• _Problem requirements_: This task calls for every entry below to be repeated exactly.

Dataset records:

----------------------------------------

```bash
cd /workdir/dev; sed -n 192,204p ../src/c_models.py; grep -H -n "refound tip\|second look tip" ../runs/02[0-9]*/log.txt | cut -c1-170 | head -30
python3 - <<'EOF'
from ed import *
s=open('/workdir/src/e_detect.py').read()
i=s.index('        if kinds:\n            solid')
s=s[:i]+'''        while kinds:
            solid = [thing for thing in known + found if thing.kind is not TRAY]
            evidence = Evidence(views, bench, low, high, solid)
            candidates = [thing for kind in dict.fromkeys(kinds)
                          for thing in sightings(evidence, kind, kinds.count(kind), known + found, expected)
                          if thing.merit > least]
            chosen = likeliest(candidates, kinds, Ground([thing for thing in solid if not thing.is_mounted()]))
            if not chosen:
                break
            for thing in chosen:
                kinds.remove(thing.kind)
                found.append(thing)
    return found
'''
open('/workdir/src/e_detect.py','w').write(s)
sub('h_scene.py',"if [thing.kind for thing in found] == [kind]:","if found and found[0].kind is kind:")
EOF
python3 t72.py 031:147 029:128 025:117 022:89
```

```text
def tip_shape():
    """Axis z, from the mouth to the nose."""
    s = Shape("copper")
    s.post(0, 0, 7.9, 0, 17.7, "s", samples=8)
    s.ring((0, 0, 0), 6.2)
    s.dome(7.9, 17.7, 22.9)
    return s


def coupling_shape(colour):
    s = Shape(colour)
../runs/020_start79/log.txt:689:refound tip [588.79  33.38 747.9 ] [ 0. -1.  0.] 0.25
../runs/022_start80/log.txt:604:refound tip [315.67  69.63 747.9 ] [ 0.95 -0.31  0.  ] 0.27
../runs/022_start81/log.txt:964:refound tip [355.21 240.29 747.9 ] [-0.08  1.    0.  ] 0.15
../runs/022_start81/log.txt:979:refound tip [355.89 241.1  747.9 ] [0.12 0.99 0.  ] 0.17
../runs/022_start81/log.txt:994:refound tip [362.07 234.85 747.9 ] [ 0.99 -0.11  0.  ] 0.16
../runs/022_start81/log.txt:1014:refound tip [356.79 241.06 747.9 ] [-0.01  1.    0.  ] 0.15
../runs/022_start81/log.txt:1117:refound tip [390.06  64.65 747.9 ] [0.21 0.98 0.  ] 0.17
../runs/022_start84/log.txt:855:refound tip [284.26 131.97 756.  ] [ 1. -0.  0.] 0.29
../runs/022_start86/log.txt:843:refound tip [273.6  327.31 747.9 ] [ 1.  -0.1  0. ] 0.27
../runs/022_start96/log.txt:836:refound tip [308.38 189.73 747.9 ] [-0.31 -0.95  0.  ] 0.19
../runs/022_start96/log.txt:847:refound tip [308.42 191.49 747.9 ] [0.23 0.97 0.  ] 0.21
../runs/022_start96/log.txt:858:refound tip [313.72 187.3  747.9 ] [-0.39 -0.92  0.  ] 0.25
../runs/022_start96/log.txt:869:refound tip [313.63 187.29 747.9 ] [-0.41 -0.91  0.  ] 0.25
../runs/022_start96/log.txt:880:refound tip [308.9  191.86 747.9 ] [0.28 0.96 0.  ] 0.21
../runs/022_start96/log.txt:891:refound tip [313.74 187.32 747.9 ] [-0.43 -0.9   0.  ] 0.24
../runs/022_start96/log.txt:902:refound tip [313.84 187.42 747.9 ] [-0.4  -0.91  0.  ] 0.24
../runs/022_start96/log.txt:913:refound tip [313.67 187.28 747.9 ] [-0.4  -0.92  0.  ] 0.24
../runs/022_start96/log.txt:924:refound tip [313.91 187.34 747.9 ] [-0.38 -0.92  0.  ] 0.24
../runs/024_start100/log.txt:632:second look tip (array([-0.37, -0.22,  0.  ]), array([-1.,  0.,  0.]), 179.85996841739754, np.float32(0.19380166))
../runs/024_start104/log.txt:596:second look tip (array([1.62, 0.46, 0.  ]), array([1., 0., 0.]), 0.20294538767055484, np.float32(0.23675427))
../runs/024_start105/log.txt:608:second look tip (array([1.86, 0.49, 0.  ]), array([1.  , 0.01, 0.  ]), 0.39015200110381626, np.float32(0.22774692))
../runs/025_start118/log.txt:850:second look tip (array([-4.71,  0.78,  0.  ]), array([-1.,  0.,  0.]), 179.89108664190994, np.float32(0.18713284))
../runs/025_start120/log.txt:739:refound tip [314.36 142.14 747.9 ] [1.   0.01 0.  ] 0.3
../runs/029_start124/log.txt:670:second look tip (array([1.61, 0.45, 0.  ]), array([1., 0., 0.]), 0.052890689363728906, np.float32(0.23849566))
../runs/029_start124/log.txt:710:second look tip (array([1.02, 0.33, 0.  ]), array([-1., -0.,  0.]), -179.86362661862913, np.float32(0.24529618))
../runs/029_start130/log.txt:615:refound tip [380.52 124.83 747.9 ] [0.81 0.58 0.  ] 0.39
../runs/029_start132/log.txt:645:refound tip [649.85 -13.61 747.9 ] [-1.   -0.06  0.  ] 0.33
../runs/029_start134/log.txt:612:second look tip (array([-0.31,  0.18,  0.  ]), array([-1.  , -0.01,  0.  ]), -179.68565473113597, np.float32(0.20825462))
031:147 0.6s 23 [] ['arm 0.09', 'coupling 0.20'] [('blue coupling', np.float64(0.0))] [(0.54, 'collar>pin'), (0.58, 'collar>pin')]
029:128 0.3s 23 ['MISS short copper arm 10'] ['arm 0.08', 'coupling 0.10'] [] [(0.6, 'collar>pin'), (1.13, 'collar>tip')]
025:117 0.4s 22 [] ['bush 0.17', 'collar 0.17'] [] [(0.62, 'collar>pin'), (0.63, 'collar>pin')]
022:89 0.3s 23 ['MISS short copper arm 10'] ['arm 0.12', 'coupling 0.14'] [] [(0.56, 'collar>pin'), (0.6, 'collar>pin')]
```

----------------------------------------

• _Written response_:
```bash
cd /workdir/dev; sed -n 192,204p ../src/c_models.py; grep -H -n "refound tip\|second look tip" ../runs/02[0-9]*/log.txt | cut -c1-170 | head -30
python3 - <<'EOF'
from ed import *
s=open('/workdir/src/e_detect.py').read()
i=s.index('        if kinds:\n            solid')
s=s[:i]+'''        while kinds:
            solid = [thing for thing in known + found if thing.kind is not TRAY]
            evidence = Evidence(views, bench, low, high, solid)
            candidates = [thing for kind in dict.fromkeys(kinds)
                          for thing in sightings(evidence, kind, kinds.count(kind), known + found, expected)
                          if thing.merit > least]
            chosen = likeliest(candidates, kinds, Ground([thing for thing in solid if not thing.is_mounted()]))
            if not chosen:
                break
            for thing in chosen:
                kinds.remove(thing.kind)
                found.append(thing)
    return found
'''
open('/workdir/src/e_detect.py','w').write(s)
sub('h_scene.py',"if [thing.kind for thing in found] == [kind]:","if found and found[0].kind is kind:")
EOF
python3 t72.py 031:147 029:128 025:117 022:89
```

```text
def tip_shape():
    """Axis z, from the mouth to the nose."""
    s = Shape("copper")
    s.post(0, 0, 7.9, 0, 17.7, "s", samples=8)
    s.ring((0, 0, 0), 6.2)
    s.dome(7.9, 17.7, 22.9)
    return s


def coupling_shape(colour):
    s = Shape(colour)
../runs/020_start79/log.txt:689:refound tip [588.79  33.38 747.9 ] [ 0. -1.  0.] 0.25
../runs/022_start80/log.txt:604:refound tip [315.67  69.63 747.9 ] [ 0.95 -0.31  0.  ] 0.27
../runs/022_start81/log.txt:964:refound tip [355.21 240.29 747.9 ] [-0.08  1.    0.  ] 0.15
../runs/022_start81/log.txt:979:refound tip [355.89 241.1  747.9 ] [0.12 0.99 0.  ] 0.17
../runs/022_start81/log.txt:994:refound tip [362.07 234.85 747.9 ] [ 0.99 -0.11  0.  ] 0.16
../runs/022_start81/log.txt:1014:refound tip [356.79 241.06 747.9 ] [-0.01  1.    0.  ] 0.15
../runs/022_start81/log.txt:1117:refound tip [390.06  64.65 747.9 ] [0.21 0.98 0.  ] 0.17
../runs/022_start84/log.txt:855:refound tip [284.26 131.97 756.  ] [ 1. -0.  0.] 0.29
../runs/022_start86/log.txt:843:refound tip [273.6  327.31 747.9 ] [ 1.  -0.1  0. ] 0.27
../runs/022_start96/log.txt:836:refound tip [308.38 189.73 747.9 ] [-0.31 -0.95  0.  ] 0.19
../runs/022_start96/log.txt:847:refound tip [308.42 191.49 747.9 ] [0.23 0.97 0.  ] 0.21
../runs/022_start96/log.txt:858:refound tip [313.72 187.3  747.9 ] [-0.39 -0.92  0.  ] 0.25
../runs/022_start96/log.txt:869:refound tip [313.63 187.29 747.9 ] [-0.41 -0.91  0.  ] 0.25
../runs/022_start96/log.txt:880:refound tip [308.9  191.86 747.9 ] [0.28 0.96 0.  ] 0.21
../runs/022_start96/log.txt:891:refound tip [313.74 187.32 747.9 ] [-0.43 -0.9   0.  ] 0.24
../runs/022_start96/log.txt:902:refound tip [313.84 187.42 747.9 ] [-0.4  -0.91  0.  ] 0.24
../runs/022_start96/log.txt:913:refound tip [313.67 187.28 747.9 ] [-0.4  -0.92  0.  ] 0.24
../runs/022_start96/log.txt:924:refound tip [313.91 187.34 747.9 ] [-0.38 -0.92  0.  ] 0.24
../runs/024_start100/log.txt:632:second look tip (array([-0.37, -0.22,  0.  ]), array([-1.,  0.,  0.]), 179.85996841739754, np.float32(0.19380166))
../runs/024_start104/log.txt:596:second look tip (array([1.62, 0.46, 0.  ]), array([1., 0., 0.]), 0.20294538767055484, np.float32(0.23675427))
../runs/024_start105/log.txt:608:second look tip (array([1.86, 0.49, 0.  ]), array([1.  , 0.01, 0.  ]), 0.39015200110381626, np.float32(0.22774692))
../runs/025_start118/log.txt:850:second look tip (array([-4.71,  0.78,  0.  ]), array([-1.,  0.,  0.]), 179.89108664190994, np.float32(0.18713284))
../runs/025_start120/log.txt:739:refound tip [314.36 142.14 747.9 ] [1.   0.01 0.  ] 0.3
../runs/029_start124/log.txt:670:second look tip (array([1.61, 0.45, 0.  ]), array([1., 0., 0.]), 0.052890689363728906, np.float32(0.23849566))
../runs/029_start124/log.txt:710:second look tip (array([1.02, 0.33, 0.  ]), array([-1., -0.,  0.]), -179.86362661862913, np.float32(0.24529618))
../runs/029_start130/log.txt:615:refound tip [380.52 124.83 747.9 ] [0.81 0.58 0.  ] 0.39
../runs/029_start132/log.txt:645:refound tip [649.85 -13.61 747.9 ] [-1.   -0.06  0.  ] 0.33
../runs/029_start134/log.txt:612:second look tip (array([-0.31,  0.18,  0.  ]), array([-1.  , -0.01,  0.  ]), -179.68565473113597, np.float32(0.20825462))
031:147 0.6s 23 [] ['arm 0.09', 'coupling 0.20'] [('blue coupling', np.float64(0.0))] [(0.54, 'collar>pin'), (0.58, 'collar>pin')]
029:128 0.3s 23 ['MISS short copper arm 10'] ['arm 0.08', 'coupling 0.10'] [] [(0.6, 'collar>pin'), (1.13, 'collar>tip')]
025:117 0.4s 22 [] ['bush 0.17', 'collar 0.17'] [] [(0.62, 'collar>pin'), (0.63, 'collar>pin')]
022:89 0.3s 23 ['MISS short copper arm 10'] ['arm 0.12', 'coupling 0.14'] [] [(0.56, 'collar>pin'), (0.6, 'collar>pin')]
```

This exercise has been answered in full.